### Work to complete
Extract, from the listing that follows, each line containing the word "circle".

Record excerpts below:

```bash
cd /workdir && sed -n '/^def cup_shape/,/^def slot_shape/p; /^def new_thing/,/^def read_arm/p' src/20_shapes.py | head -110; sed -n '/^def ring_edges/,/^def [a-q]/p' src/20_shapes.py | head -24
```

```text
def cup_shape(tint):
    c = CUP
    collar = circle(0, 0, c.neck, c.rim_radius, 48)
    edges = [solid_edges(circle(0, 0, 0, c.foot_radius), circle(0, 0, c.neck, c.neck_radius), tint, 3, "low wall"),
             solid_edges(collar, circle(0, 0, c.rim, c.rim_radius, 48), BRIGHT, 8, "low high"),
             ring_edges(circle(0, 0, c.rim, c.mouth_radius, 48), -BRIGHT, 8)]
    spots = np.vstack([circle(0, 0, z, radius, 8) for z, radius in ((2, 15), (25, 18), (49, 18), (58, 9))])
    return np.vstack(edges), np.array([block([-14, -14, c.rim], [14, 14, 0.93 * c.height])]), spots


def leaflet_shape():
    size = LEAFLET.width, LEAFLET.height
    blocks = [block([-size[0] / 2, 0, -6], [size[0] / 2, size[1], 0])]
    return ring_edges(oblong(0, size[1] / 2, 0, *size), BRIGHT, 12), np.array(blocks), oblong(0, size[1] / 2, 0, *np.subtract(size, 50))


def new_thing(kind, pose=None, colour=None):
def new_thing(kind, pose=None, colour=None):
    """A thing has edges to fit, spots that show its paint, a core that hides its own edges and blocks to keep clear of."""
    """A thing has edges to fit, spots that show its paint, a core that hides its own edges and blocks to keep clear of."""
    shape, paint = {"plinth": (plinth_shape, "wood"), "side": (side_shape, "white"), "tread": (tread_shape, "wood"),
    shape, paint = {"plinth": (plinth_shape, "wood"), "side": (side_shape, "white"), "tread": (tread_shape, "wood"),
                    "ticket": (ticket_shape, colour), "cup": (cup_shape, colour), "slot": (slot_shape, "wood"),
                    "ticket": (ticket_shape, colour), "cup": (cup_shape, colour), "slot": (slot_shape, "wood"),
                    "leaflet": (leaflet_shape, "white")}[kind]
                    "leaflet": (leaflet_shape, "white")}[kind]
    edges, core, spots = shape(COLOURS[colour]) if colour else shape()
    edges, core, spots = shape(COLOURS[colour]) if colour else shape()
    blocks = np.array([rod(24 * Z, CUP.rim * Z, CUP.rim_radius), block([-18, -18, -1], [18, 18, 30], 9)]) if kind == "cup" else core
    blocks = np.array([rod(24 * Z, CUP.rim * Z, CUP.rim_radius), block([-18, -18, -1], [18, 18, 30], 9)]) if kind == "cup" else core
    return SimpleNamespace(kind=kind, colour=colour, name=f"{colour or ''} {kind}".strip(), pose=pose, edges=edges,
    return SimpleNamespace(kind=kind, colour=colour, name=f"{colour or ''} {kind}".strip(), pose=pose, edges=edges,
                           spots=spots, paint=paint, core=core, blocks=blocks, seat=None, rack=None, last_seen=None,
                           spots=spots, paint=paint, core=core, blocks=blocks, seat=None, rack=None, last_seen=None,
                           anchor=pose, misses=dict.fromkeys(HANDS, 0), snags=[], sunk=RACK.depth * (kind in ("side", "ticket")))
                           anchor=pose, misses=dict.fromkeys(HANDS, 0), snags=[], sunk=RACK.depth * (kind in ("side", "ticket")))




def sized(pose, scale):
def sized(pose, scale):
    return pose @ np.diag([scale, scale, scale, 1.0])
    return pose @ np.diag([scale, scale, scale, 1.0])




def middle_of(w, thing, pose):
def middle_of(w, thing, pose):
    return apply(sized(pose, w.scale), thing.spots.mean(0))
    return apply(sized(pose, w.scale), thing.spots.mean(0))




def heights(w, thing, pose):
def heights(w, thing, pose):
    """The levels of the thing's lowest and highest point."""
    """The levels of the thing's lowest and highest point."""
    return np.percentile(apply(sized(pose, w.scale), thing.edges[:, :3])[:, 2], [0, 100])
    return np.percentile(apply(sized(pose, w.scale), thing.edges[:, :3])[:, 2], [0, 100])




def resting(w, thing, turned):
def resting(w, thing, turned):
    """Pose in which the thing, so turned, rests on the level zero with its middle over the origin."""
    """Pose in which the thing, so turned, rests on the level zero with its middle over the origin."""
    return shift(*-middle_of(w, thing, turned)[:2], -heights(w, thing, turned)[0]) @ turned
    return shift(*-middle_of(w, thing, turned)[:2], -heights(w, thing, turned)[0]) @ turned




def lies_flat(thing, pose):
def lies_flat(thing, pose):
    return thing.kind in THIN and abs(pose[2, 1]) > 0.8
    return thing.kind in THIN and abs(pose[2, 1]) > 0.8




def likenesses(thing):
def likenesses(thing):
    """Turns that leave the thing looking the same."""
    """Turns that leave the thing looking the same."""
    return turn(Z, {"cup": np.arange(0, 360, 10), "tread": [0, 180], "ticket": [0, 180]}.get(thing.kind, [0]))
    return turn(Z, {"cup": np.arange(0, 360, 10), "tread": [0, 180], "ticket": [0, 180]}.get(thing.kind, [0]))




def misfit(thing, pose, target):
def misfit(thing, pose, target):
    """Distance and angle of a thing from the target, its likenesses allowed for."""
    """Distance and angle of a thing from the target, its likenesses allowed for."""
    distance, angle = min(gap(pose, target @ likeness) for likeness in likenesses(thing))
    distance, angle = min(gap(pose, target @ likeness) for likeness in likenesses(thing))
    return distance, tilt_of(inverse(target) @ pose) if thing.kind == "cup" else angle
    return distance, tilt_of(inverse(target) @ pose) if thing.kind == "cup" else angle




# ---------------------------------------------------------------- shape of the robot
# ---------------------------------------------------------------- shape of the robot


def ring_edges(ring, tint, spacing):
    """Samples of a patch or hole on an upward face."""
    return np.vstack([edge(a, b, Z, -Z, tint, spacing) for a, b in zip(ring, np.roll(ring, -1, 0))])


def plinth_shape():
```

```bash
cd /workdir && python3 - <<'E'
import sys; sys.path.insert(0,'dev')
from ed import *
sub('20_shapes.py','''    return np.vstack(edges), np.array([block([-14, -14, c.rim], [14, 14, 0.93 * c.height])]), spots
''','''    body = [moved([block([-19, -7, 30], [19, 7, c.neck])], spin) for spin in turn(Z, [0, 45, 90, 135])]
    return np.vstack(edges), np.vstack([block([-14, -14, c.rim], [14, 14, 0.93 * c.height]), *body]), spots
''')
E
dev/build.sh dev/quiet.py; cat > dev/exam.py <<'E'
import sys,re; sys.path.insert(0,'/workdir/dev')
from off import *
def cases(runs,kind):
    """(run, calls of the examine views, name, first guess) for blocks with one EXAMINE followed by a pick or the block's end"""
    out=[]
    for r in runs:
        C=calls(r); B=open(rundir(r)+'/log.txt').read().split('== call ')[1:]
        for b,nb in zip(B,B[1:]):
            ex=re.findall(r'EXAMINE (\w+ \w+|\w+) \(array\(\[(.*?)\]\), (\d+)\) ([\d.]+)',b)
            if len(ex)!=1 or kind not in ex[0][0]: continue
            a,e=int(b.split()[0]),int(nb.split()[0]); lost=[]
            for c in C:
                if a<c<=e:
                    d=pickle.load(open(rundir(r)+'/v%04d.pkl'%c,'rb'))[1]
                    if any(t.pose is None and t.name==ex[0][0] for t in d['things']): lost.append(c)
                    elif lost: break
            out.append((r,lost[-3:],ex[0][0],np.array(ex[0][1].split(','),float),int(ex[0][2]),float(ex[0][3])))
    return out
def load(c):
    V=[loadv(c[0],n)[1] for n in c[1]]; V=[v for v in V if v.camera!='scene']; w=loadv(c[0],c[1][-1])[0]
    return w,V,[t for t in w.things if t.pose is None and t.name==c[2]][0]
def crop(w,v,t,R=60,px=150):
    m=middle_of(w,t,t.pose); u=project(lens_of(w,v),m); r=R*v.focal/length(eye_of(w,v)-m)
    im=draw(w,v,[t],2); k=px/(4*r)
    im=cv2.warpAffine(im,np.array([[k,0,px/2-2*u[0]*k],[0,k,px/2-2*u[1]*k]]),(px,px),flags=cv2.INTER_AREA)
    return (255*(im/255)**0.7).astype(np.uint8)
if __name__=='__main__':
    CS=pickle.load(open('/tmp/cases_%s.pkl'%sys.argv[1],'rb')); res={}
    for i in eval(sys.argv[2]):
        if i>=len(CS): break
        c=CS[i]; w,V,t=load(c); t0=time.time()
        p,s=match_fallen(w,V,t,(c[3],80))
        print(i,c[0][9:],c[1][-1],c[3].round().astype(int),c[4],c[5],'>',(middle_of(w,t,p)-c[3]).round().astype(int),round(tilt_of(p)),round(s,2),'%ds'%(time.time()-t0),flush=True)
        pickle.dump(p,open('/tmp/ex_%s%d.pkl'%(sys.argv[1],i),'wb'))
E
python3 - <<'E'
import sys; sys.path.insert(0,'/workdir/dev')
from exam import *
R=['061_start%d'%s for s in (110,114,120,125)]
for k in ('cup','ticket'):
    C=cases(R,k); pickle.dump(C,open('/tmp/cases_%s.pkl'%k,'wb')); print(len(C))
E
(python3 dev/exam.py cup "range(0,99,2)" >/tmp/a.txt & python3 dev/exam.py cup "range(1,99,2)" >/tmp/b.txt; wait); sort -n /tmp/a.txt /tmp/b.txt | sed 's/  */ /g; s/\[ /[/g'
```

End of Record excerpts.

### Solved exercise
    collar = circle(0, 0, c.neck, c.rim_radius, 48)
    edges = [solid_edges(circle(0, 0, 0, c.foot_radius), circle(0, 0, c.neck, c.neck_radius), tint, 3, "low wall"),
             solid_edges(collar, circle(0, 0, c.rim, c.rim_radius, 48), BRIGHT, 8, "low high"),
             ring_edges(circle(0, 0, c.rim, c.mouth_radius, 48), -BRIGHT, 8)]
    spots = np.vstack([circle(0, 0, z, radius, 8) for z, radius in ((2, 15), (25, 18), (49, 18), (58, 9))])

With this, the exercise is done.